Why are Columban priests and lay workers heading to Paris?

 

Why are Columban priests and lay workers heading to Paris?First, they continue action on Climate Change which has been part of Columban mission work for more than three decades. Experience in Peru led our missionaries to know that care for the poor means care for the land - the twin cry of the suffering land and people. Experience in the Philippines led Columbans to lament the loss of the God-given diversity of species as the rainforest and coral reefs were devastated. God's revelation was being dimmed and the poor were losing their livelihoods.

Second, in Paris, Columbans are offering encouragement to the people of diverse languages and cultures who are rising up because of their concern for Earth as our 'common home' as Pope Francis expressed it. People of diverse religions, or none, are united in listening to the decades of warning by scientists that humanity is using the Earth as an experiment. Ever increasing amounts of greenhouse gases poured into the atmosphere are changing the Earth's natural cycles on land and in the sea.   

In spite of the warnings by every Pope since the time of Paul VI about the environmental crisis facing humanity and choices governments must make, and in spite of the warning of many missionary churches, both First World local churches and people have been slow to change their ways. Church theology has been slow to take the natural world of evolving creation seriously. Governments have been slow to implement policies to produce renewable energy that supports sustainable lifestyles.

When the Pontifical Council for Justice and Peace called a Consultation on Climate Change at the Vatican in 2007, more than half of the invited guests were climate change deniers. Eminent scientists and archbishops were ridiculed by a selected group of lobbyist from the fossil fuel industry and acolytes from some universities. Thank God for new direction under the leadership of Pope Francis given in his encyclical Laudato Si'.

Often in the English world and churches, climate change denial is a real problem. Vested interests play on the scientific ignorance of many voters. They finance campaigns of fear to undermine carbon trading methods as they did in Australia. In John 8:44 Jesus called the devil the 'father of lies'.
 
Care for the Earth is a spiritual pathway. Pope Francis reminded us of words of previous Popes saying we are to undergo an 'ecological conversion' and expand our baptismal calling to include an 'ecological vocation'. It is no mere pious action that Pope Francis finished his encyclical Laudato Si’ with a prayer for the Earth.

Advent is a liturgical time when all believers are called to remember the actions of God in preparing for the coming of Jesus the Christ - cosmic revelations and diverse religious expressions. Lent is a time to turn back to God with all our hearts. Maybe the time has come to develop the month of September as a Season of Creation?

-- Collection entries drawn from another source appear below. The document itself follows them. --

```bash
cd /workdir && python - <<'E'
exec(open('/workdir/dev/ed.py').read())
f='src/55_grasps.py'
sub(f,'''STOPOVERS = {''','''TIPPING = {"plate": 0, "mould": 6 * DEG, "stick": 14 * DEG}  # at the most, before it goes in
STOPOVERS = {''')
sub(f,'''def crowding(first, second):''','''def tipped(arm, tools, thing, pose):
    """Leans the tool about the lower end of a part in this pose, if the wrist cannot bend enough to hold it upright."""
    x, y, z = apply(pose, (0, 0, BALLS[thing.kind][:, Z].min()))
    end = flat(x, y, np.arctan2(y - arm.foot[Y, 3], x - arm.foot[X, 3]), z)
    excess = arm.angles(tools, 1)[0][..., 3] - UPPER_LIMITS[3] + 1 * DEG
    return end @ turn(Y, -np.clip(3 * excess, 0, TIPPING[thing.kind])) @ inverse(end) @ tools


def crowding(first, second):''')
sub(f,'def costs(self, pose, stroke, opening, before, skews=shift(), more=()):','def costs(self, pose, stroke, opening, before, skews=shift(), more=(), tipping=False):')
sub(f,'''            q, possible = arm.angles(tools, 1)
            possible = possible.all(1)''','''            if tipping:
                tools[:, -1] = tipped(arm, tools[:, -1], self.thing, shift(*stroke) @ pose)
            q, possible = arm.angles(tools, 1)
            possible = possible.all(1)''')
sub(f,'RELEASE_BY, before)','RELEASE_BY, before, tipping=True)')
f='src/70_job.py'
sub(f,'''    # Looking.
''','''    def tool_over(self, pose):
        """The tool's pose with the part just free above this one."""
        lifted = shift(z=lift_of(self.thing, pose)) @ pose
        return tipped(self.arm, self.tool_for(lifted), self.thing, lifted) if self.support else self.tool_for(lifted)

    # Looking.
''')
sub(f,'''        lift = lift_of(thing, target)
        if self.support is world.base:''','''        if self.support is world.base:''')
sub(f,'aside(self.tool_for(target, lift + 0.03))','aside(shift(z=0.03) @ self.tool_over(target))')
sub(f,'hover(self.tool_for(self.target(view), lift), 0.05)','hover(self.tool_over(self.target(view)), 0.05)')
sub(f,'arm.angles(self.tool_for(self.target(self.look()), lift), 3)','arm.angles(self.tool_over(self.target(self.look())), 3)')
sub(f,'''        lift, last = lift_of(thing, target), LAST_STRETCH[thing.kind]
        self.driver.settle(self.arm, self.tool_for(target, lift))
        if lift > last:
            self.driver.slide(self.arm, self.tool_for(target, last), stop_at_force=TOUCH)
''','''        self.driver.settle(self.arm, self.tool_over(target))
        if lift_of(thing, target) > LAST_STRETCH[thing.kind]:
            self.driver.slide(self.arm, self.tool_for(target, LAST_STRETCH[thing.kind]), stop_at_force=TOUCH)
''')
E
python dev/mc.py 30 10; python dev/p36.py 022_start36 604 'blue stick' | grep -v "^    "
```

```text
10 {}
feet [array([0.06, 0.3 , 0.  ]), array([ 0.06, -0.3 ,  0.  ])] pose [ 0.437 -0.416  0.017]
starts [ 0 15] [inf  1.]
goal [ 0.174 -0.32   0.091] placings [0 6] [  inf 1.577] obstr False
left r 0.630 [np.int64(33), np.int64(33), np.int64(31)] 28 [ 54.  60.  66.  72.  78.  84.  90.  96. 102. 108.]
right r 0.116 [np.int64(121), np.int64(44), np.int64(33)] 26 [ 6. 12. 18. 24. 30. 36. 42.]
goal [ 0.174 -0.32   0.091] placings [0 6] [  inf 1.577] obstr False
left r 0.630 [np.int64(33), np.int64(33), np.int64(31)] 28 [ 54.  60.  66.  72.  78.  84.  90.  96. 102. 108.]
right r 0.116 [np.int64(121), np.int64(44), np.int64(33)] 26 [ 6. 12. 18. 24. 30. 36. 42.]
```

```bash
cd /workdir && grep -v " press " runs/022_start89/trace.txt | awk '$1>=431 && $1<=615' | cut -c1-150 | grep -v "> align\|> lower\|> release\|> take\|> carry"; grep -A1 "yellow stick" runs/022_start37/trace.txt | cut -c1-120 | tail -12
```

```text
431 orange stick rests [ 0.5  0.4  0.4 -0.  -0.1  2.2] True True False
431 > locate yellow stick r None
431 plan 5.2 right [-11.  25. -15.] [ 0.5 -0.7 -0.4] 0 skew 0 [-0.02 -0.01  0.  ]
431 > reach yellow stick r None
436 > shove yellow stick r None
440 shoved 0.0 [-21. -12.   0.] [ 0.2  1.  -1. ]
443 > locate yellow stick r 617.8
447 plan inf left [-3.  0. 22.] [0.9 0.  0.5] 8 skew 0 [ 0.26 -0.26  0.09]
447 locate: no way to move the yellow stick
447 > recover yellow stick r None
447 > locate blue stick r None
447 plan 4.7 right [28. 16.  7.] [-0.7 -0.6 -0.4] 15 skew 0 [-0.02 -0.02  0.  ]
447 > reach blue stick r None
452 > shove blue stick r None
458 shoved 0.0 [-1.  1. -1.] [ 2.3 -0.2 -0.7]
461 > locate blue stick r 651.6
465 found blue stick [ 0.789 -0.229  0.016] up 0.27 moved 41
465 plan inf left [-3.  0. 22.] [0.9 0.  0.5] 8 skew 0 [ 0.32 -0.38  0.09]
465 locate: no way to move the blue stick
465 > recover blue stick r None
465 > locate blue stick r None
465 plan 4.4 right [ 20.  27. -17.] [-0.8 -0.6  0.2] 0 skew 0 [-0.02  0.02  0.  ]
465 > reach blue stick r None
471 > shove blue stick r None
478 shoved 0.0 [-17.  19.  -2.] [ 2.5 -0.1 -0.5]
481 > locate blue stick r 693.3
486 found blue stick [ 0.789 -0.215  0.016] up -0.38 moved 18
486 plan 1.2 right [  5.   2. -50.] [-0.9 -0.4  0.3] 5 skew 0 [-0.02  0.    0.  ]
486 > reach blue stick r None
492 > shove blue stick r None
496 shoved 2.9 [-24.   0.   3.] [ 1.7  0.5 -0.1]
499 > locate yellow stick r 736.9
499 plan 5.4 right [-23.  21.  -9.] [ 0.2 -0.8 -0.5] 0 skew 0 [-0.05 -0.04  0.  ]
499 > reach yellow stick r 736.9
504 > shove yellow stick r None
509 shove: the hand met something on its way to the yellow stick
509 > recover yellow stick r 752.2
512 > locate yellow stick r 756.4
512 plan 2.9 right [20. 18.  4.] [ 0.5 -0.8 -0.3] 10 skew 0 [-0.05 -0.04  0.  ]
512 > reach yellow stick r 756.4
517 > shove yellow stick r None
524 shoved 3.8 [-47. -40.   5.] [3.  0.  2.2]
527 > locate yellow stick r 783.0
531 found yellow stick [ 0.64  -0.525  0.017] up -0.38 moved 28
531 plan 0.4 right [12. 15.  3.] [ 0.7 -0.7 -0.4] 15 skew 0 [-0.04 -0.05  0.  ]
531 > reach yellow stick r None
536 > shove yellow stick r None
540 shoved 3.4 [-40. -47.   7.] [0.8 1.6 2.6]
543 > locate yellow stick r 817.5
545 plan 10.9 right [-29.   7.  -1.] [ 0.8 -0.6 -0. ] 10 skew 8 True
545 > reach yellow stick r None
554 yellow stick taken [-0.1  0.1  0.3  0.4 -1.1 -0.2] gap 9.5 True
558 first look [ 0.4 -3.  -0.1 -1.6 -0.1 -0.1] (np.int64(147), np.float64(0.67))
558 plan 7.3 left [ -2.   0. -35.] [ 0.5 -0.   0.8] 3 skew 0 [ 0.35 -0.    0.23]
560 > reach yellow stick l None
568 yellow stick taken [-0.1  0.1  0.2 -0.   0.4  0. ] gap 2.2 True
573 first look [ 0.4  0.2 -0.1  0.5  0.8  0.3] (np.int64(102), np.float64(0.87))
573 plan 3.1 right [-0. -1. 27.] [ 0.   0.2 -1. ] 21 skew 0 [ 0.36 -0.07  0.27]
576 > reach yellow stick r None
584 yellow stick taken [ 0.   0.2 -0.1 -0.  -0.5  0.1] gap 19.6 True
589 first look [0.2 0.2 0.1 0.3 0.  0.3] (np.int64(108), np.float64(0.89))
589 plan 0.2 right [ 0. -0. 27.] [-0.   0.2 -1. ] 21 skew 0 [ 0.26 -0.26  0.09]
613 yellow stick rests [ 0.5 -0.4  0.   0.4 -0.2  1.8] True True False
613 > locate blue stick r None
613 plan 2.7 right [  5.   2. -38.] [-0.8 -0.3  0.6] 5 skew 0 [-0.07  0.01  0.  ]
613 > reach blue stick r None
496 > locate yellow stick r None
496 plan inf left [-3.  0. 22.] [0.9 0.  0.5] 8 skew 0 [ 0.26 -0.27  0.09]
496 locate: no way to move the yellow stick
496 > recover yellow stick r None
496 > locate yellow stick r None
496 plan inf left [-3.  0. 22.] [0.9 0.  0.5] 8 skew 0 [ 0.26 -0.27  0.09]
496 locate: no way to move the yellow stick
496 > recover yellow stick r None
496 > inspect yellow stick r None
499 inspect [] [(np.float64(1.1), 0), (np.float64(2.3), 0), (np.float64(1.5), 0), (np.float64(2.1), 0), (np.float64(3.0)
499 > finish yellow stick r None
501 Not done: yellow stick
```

Pope Francis has named 1 September as a special day and given us at least three major graces to remember and celebrate - all creation as revelation; the integrity in itself of every bit of creation; the call to communion between every creature, God and ourselves.

Why are Columbans in Paris?  To celebrate that - inspired by the mission churches where they worked - in 1988 the Columban Society put 'Care for the Earth' into its Constitutions; to join in solidarity with all peoples as they ask their government leaders to face the climate change crisis with immediate worldwide agreements implemented with strong local national laws.

The Columban representatives in Paris will be Australian Fr Charles Rue and, from Britain’s Columban JPIC team, Ellen Teague and Julia Corcoran.